Wildlife officials there captured, tagged and released her. Last year, she showed up in the Livermore area with two new cubs.

Due to the age of the cubs, Maine wildlife officials left the bears alone and let them wander. This spring, they returned to the Gats’ home, which is in a heavily wooded area 1 mile from the Androscoggin River and downtown Livermore Falls.

William Gats said Friday that Maine wildlife officials caught all three bears in his yard this spring, but one cub escaped. The other cub was taken to a wildlife rehabilitator to get weaned off birdseed and learn how to survive in the wild.

Devin Harrington said his father, Carl Harrington, videotaped the bear eating from their suet-laced bird feeder in the front yard and posted the video on YouTube.

The healthy-looking bear is shown standing upright, bending the feeder over, shaking it and eating seed, then slowly walking across the Harrington driveway as the bird feeder wobbles back and forth.

“She’s a beautiful animal with a terrible birdseed habit,” Hulsey said. “She’s been heavily altered by humans, so all she cares about is getting calories and reproducing, and humans are providing the food, unintentionally or intentionally.”

Birdseed is food for wildlife, he said.

“You can’t dictate what wildlife will come to your backyard or not,” Hulsey said. “It makes life hard for us, and it’s sad that we have all these bear problems because of birdseed.”

Because the bear never stays put, she can’t be trapped, he said.

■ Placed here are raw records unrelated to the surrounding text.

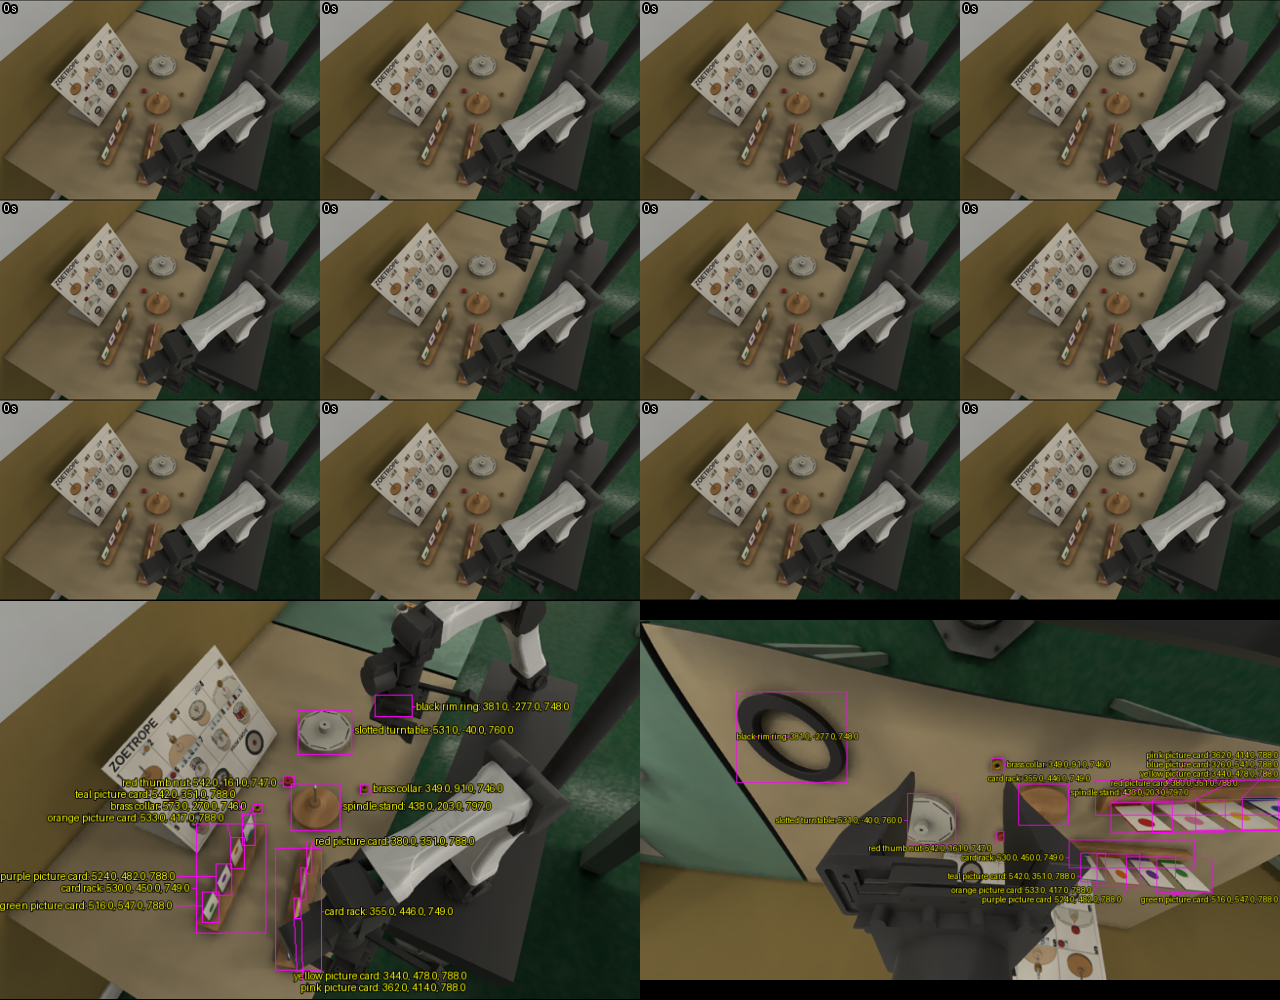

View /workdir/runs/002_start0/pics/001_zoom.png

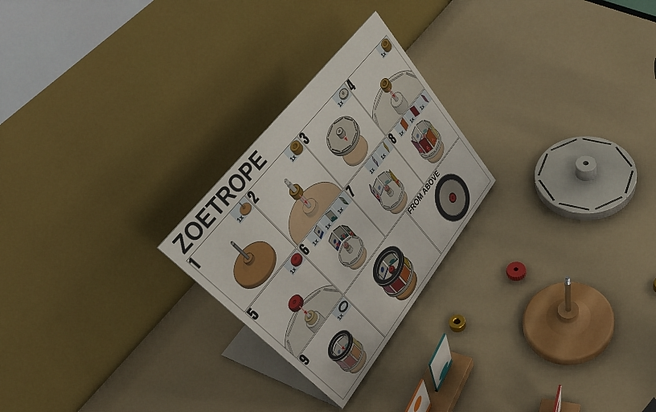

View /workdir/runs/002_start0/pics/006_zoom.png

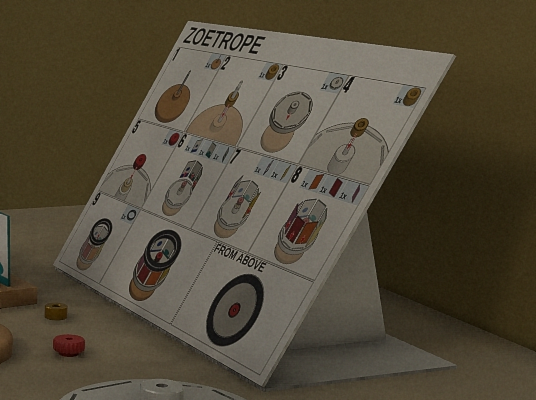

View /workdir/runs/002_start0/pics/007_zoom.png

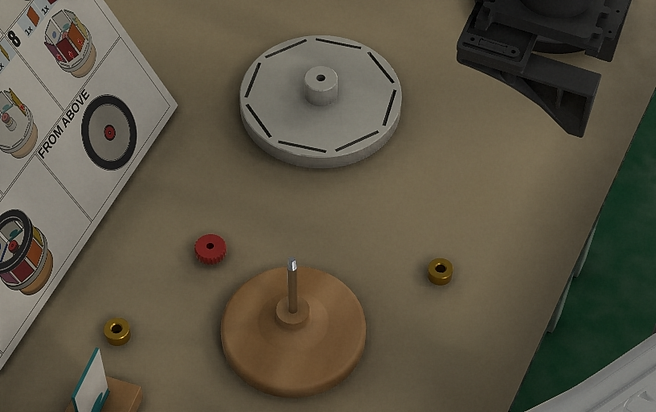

She’s roamed through three of seven state warden districts and 10 game warden coverage areas.

If the bear will stay put long enough for them to trap her again, they’ll send her even farther north and release her one more time. The second option is to put her in a facility. Or, “the option none of us wants to do: euthanize her,” Hulsey said.

“She’s becoming more and more of a celebrity, and she’s on YouTube now, I hear,” Hulsey said. “She’s a rolling stone, and she’s on the move.”